Было похоже на то, как он переплывал реку: он тогда знал, как должен дышать, как должен двигаться в воде, управлять гнедым и бороться с течением; и теперь совершенно точно ему было известно, что он должен делать каждый час, каждую минуту.
«Самое главное, — повторял он себе, — это знать, что ты делаешь самое главное!»
Только изредка Андрей отвлекался, чтобы передохнуть, отрегулировать напряжение, которое им владело. Чаще всего это случалось в седле, но и тогда мысль приходила к нему одна и та же: как много может человек, если он делает самое главное!
Мысль была одна и та же, но Андрей почти не узнавал ее, потому что всякий раз она приходила к нему по-новому: вспоминал он что-то из ботаники, думал о буроземах, о себе или об отце, определял типы леса — она, эта мысль, присутствовала во всем. И он думал о каком-то одном человеке: как много он смог, потому что делал самое главное; о другом: как много он мог бы, если бы делал самое главное; о третьем: как много он сможет, если будет делать самое главное; а обо всей окружающей природе, обо всем, что видел вокруг, он думал: как много можно узнать, если узнавать самое главное!
При всем том Андрей вовсе не был погружен в философию, совсем нет, — у него было желание все время посмеиваться над кем-то, а так как он был один, он посмеивался над собой: «А ну, открыватель, копни-ка еще один шурф!»

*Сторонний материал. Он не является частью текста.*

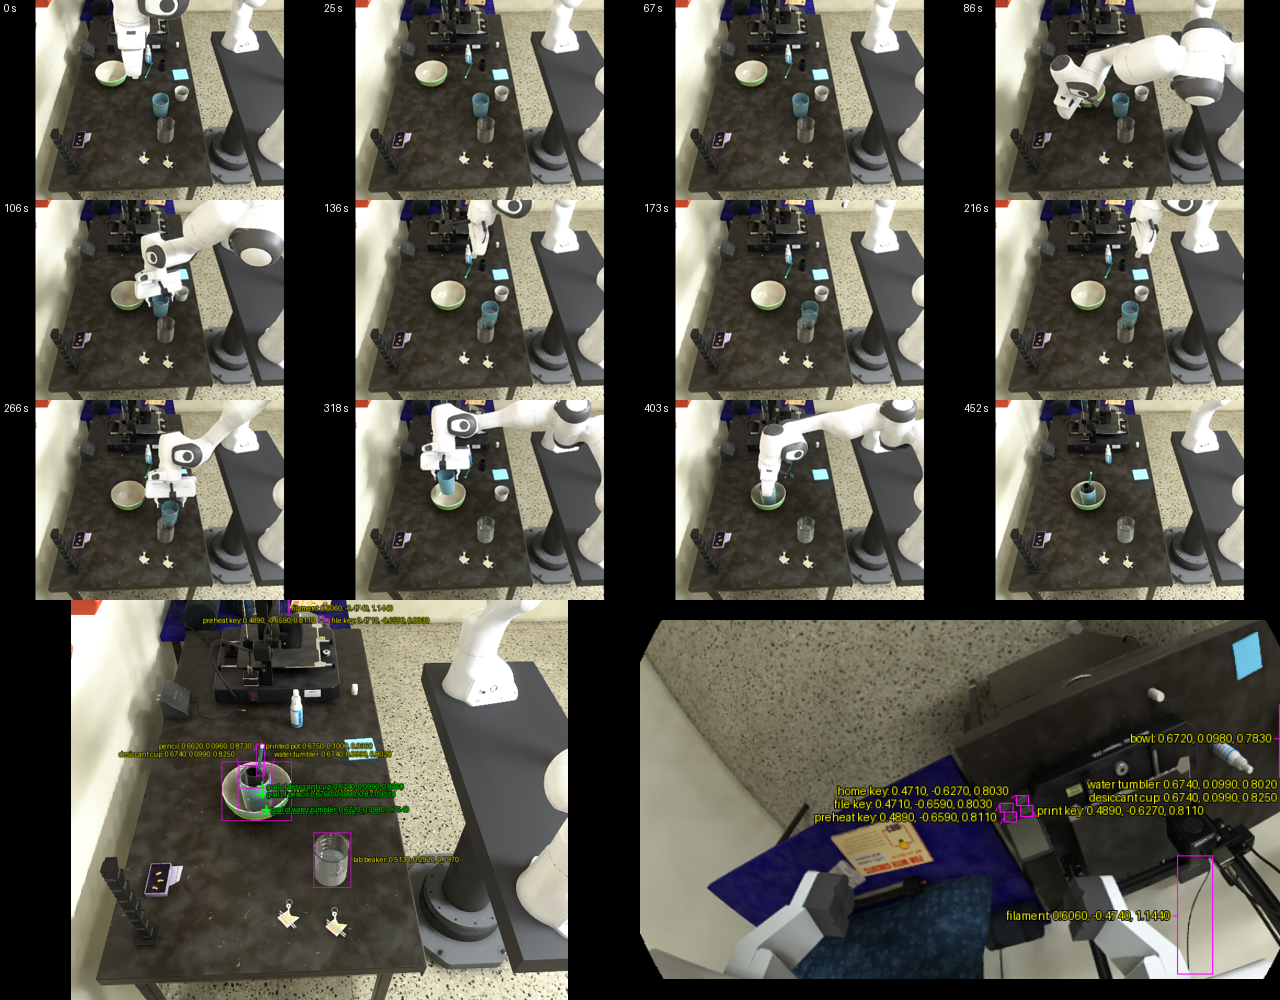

Еще он шутил над гнедым, по-прежнему называя его «лошадью», — ему казалось, будто это немножко гнедого задевает.
Он переставал ощущать и ту смутную неловкость перед Онежкой, которую испытывал все эти дни, потому что она умерла, а он остался жить. То, что он сейчас делал, пусть немного, но все-таки оправдывало его.
К вечеру четвертого дня почувствовалось приближение грозы.
В лесу стало душно, а в небе, развесив белые космы, поплыли с запада на восток огромные белые тучи.
«Вот, — подумал Андрей, — я заканчиваю свой маршрут, и начинается гроза. Всему свое время. Порядок! Жми, лошадь, наверху мы лучше спрячемся с тобой в какой-нибудь уютной расщелине. Там скалы!»
И в самом деле, наверху нашлась небольшая уютная расщелина, в ней можно было вытянуться во весь рост.
Андрей натаскал хвороста, сделал подстилку, расстелил спальный мешок и приготовился ждать, когда гроза ударит, а она так и не собралась. Брызнул дождь, и снова стало ясно.